Cumhuriyetin "taht kavgası" olsa gerek.
Doğru mudur bu? "Tabii bilirsiniz" diye başlamış sözüne, söyleşinin o bölümünde.
Hayır, bilmeyiz.
Biz de bilmedikten sonra, halk ne halt etsin?
Gerçi, "Atatürk'ün açıklandığı ve hep anıldığı şekilde saat 9'u 5 geçe değil, sabah 7 sularında öldüğünü, okulların ve resmi dairelerin mesai saati başlangıcına denk getirilmesi ve böylece törenlere katılımın kolaylaştırılması amacıyla kamuoyuna 9'u 5 geçe olarak bildirildiğini" duymuştuk ama...
Bunu ortaya atan da Çetin Altan olmuştu hatırladığımız kadarıyla, pek üstünde durulmamıştı...”
Nereden nereye geldik…
Neyse, dememiz o ki, günceli tarihle karşılaştırırken resmi tarihin “resmi yalanlarını” da göz önünde bulundursanız iyi olacak.
Ya da tarihte kalın daha iyi!
Özellikle “Mustafa Kermal'in askerlerine”dir bu tavsiyem…
KİRBY'NİN RAHATSIZLIĞI
ABD Dışişleri Bakanlığı Sözcüsü John Kirby, Amerikan karşıtı haberlerden rahatsız olmuş.

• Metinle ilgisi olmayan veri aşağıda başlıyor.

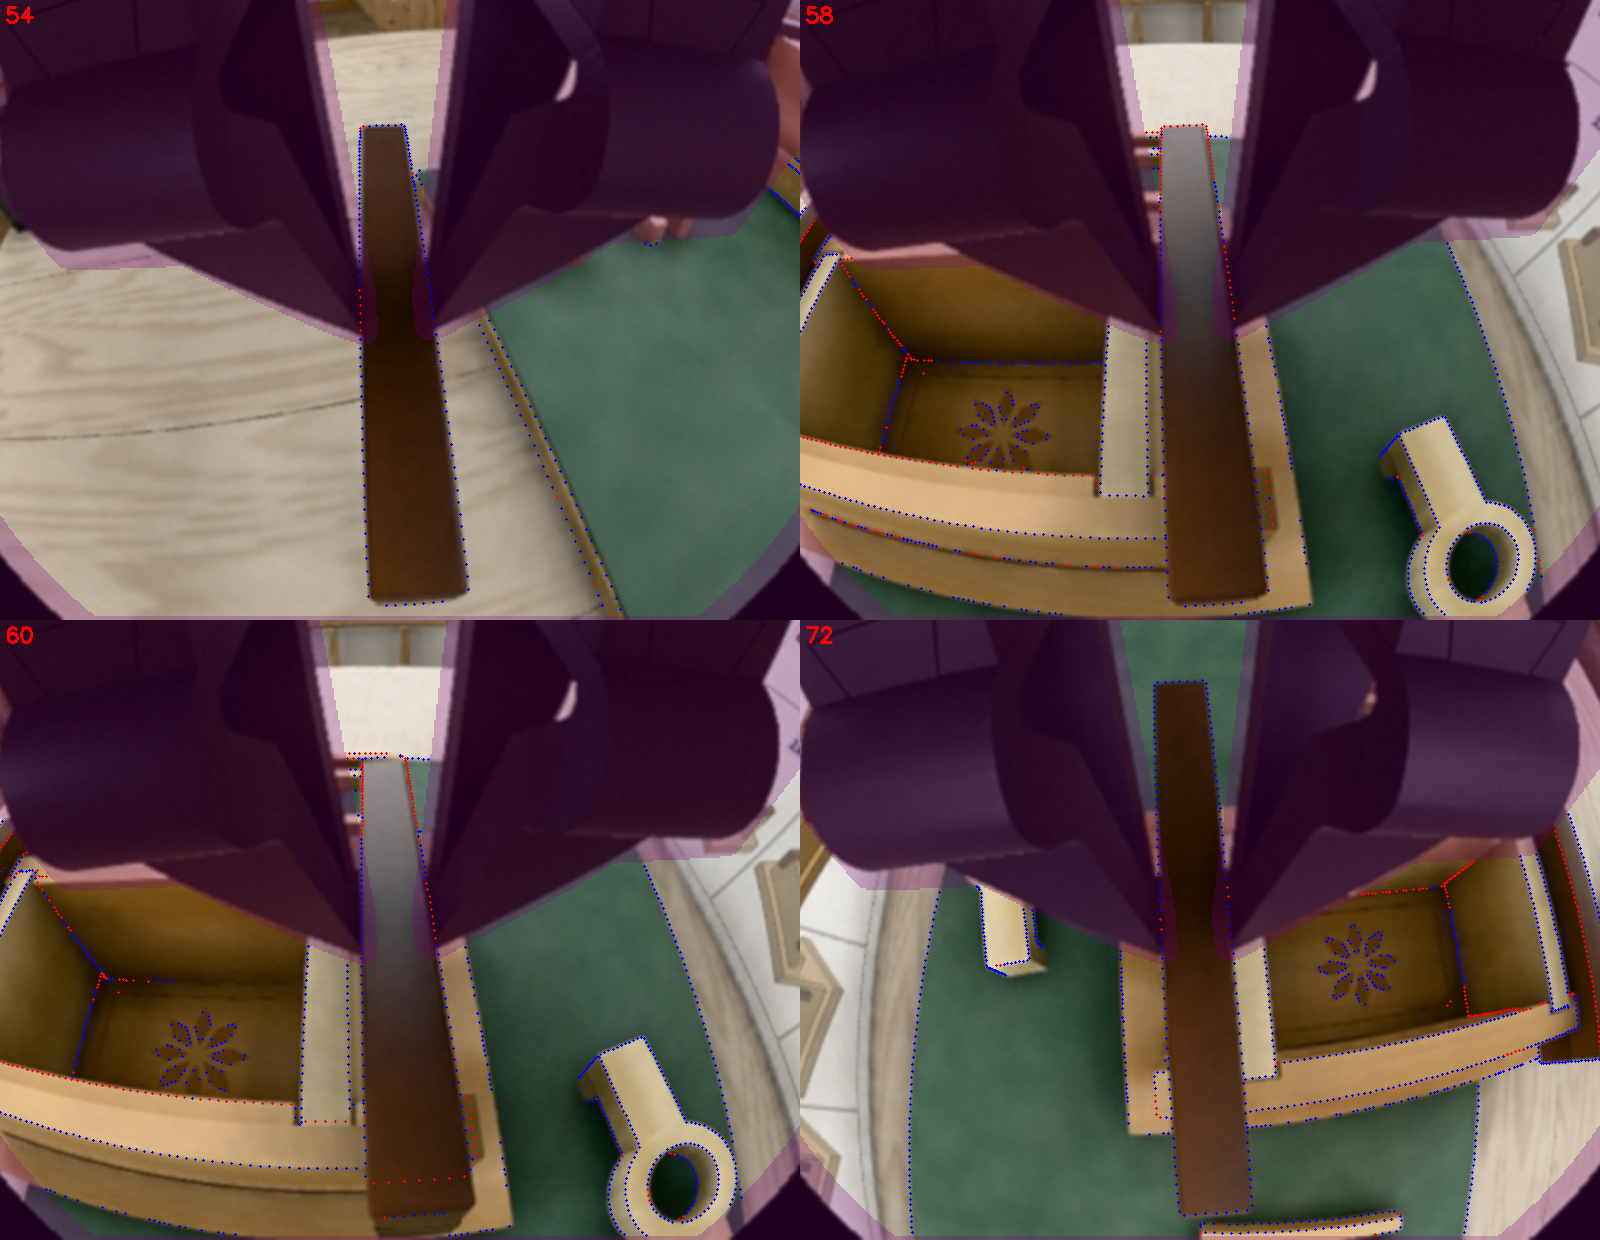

Amerika, Suriye'de PKK'nin uzantısı olan PYD'ye silah vermiyor, Suriye'de ateşkesi bozmak için çaba harcamıyor, kaos ve kargaşa peşinde koşmuyor ve buna rağmen Amerikan karşıtı haberler yapılıyor, öyle mi?
Kirby, yaptığı açıklamayla bütün Türkiye'yi aptal yerine koymaya devam ediyor:
“Terörizme karşı NATO'daki müttefikimiz Türkiye ile birlikte mücadele ediyoruz. Türk medyasında ABD hakkındaki yangına körükle giden ve temelsiz suçlamalar, rencide edici ve vatandaşlarımızın hayatını tehlikeye atabilir. Bunlar durmalı…”
“Terörizme karşı NATO'daki müttefikimiz Türkiye ile birlikte mücadele ediyoruz.”
Hadi ya!
Amerika PKK'ye destek veriyor.
Türkiye'ye ise ısrarla “DEAŞ'a odaklanılması” gerektiğini söyledi.
Türkiye, DEAŞ'a odaklanınca da Amerika, İstanbul'a, Kayseri'ye ve İzmir'e odaklandı. Siber saldırılarla elektrik üzerinden, ekonomik olarak da dolar üzerinden darbe vurmaya çalıştı.
Üstelik de bunu yapanlar, görev süresi dolmuş, ülkeyi vekaleten idare edenler…
Ama adamlara da hak vermek lazım.
Eskiden önlerinde el pençe divan duranlar, “Amerika ikna olmuşsa biz de ikna olmuşuz” diyenler varken, şimdi bir bakan “Bedel ödeyecekler”inden”, Başbakan “Halt ettiklerinden”, Cumhurbaşkanı “Yiğitçe ortaya çıkamadıklarından” söz edebilmektedir.
Kendileri için PR çalışmaları yapan basın da pek kalmadı.